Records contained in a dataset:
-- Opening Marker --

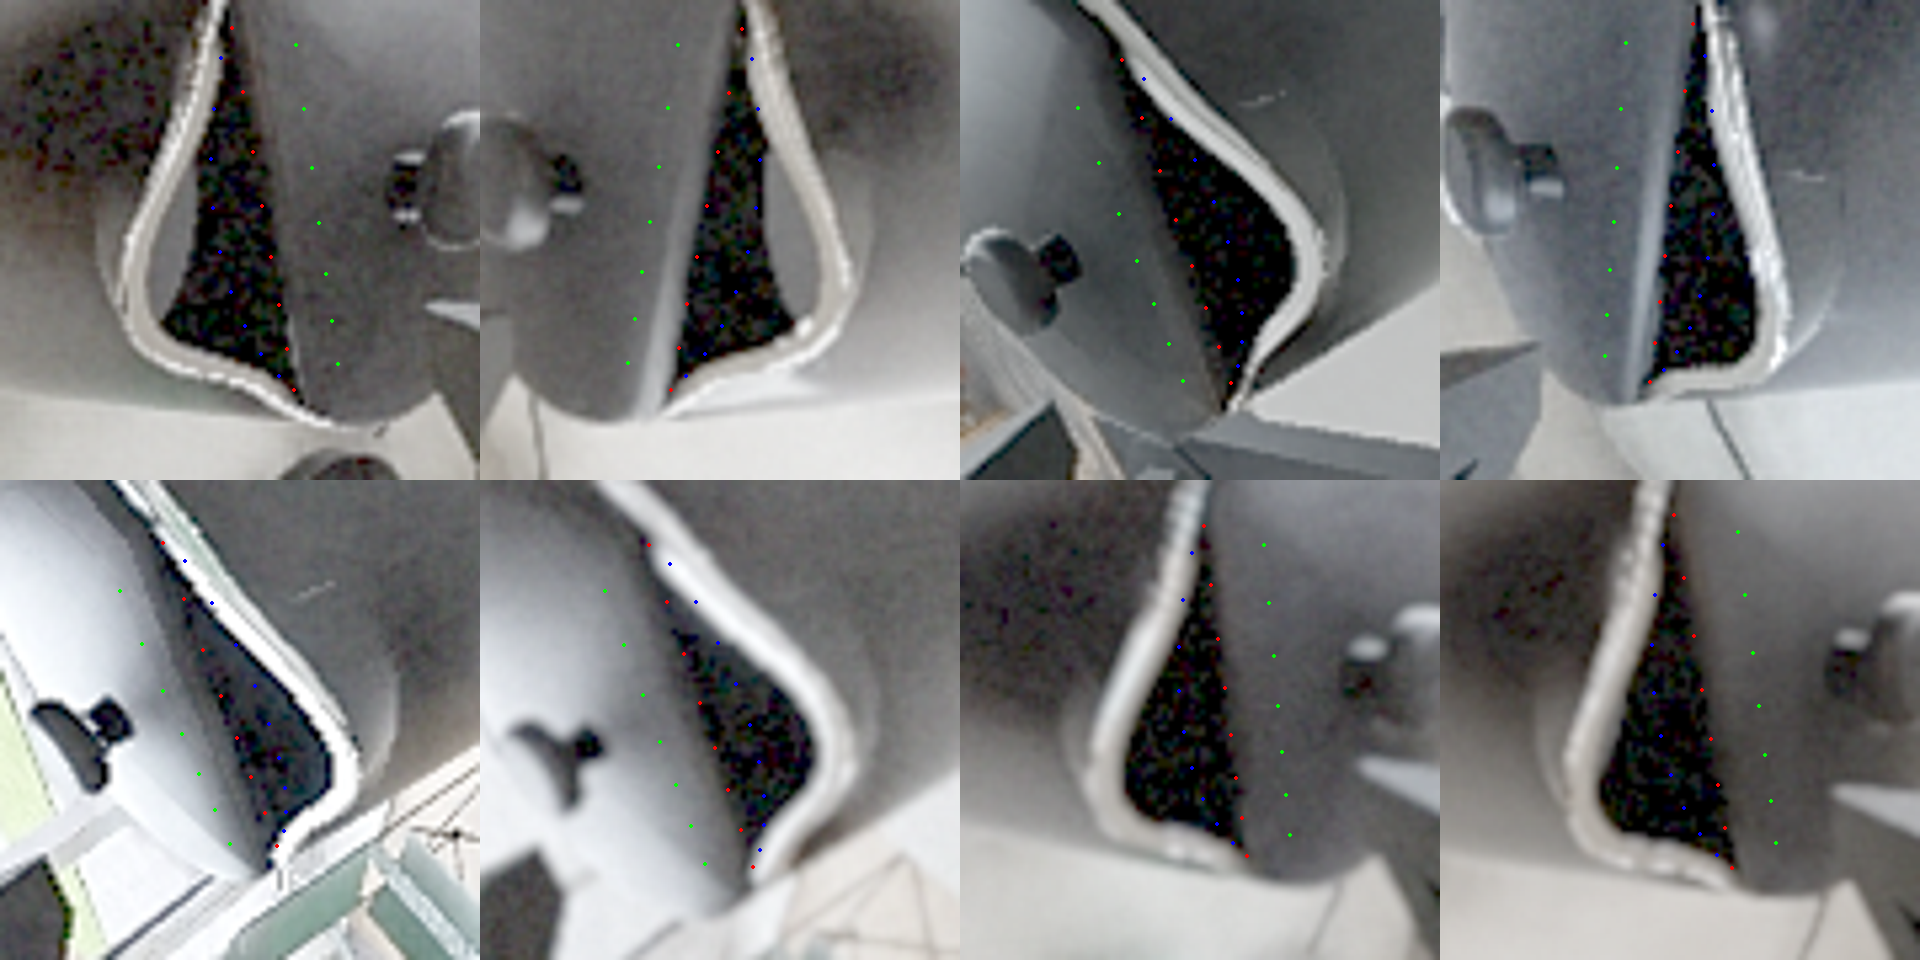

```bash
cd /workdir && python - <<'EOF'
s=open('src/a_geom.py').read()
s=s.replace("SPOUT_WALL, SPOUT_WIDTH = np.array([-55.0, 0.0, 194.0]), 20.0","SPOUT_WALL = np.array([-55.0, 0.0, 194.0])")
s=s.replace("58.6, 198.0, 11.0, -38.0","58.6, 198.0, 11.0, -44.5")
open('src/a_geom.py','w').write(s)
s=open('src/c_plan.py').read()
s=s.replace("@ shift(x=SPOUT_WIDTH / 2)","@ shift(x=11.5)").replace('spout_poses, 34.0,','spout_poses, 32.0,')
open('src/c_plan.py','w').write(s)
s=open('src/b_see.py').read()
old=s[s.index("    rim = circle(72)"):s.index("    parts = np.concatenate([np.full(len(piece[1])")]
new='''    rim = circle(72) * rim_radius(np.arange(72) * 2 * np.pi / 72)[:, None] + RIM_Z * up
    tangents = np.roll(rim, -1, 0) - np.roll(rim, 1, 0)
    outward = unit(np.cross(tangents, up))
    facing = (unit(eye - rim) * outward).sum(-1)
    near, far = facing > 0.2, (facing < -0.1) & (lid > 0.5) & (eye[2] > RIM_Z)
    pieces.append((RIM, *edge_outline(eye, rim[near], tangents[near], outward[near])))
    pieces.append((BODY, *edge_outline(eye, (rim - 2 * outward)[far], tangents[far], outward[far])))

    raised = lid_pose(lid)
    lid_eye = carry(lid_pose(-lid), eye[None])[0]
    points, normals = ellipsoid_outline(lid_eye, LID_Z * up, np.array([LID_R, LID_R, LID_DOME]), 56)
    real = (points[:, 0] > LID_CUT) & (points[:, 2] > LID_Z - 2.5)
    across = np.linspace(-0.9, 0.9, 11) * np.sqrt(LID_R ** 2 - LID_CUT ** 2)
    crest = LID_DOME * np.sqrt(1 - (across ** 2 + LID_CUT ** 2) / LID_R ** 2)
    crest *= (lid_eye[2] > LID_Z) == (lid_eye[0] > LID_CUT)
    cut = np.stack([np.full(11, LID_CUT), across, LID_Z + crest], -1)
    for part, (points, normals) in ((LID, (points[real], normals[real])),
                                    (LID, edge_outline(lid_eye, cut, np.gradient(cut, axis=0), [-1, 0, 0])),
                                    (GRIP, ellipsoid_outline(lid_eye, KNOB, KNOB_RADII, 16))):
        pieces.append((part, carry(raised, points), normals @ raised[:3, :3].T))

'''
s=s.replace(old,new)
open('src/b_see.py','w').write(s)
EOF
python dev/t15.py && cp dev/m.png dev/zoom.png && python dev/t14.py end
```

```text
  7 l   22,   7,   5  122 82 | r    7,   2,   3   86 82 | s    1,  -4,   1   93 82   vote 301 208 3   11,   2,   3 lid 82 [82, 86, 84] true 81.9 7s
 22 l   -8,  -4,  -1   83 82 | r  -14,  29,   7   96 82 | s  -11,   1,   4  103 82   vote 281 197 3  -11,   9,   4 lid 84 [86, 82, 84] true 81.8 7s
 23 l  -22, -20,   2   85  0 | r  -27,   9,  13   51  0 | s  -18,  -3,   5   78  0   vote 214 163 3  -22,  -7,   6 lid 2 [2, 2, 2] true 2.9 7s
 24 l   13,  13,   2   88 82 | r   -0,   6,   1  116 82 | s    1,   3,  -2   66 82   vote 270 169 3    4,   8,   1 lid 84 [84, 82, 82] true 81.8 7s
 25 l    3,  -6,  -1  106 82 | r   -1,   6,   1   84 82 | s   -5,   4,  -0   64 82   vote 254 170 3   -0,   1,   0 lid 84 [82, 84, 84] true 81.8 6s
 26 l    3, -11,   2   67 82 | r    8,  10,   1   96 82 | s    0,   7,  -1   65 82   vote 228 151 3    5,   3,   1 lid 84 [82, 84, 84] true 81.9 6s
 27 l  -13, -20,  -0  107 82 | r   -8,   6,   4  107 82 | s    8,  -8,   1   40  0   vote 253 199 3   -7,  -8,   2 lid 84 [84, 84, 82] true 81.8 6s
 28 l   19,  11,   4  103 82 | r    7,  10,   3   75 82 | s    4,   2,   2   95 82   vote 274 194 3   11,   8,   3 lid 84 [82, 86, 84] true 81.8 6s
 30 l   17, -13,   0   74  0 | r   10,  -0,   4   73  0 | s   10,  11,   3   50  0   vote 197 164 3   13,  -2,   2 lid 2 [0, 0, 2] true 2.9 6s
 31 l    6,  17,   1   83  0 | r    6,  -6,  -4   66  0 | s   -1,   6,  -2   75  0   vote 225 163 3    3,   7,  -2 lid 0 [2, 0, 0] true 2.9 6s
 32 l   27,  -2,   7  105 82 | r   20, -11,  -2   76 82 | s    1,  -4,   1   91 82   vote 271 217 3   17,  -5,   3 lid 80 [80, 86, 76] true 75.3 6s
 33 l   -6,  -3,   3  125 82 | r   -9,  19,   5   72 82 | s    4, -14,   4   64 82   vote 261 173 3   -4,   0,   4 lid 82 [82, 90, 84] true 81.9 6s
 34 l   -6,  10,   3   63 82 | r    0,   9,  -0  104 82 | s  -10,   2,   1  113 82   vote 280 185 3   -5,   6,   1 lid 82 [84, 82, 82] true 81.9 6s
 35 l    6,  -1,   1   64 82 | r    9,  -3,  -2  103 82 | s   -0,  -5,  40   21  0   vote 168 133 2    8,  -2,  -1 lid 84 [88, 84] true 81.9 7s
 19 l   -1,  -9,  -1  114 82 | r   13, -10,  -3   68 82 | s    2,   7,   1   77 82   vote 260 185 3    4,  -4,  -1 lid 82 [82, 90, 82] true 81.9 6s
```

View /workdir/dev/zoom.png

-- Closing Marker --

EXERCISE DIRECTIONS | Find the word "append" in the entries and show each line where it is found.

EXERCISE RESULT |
    pieces.append((RIM, *edge_outline(eye, rim[near], tangents[near], outward[near])))
    pieces.append((BODY, *edge_outline(eye, (rim - 2 * outward)[far], tangents[far], outward[far])))
        pieces.append((part, carry(raised, points), normals @ raised[:3, :3].T))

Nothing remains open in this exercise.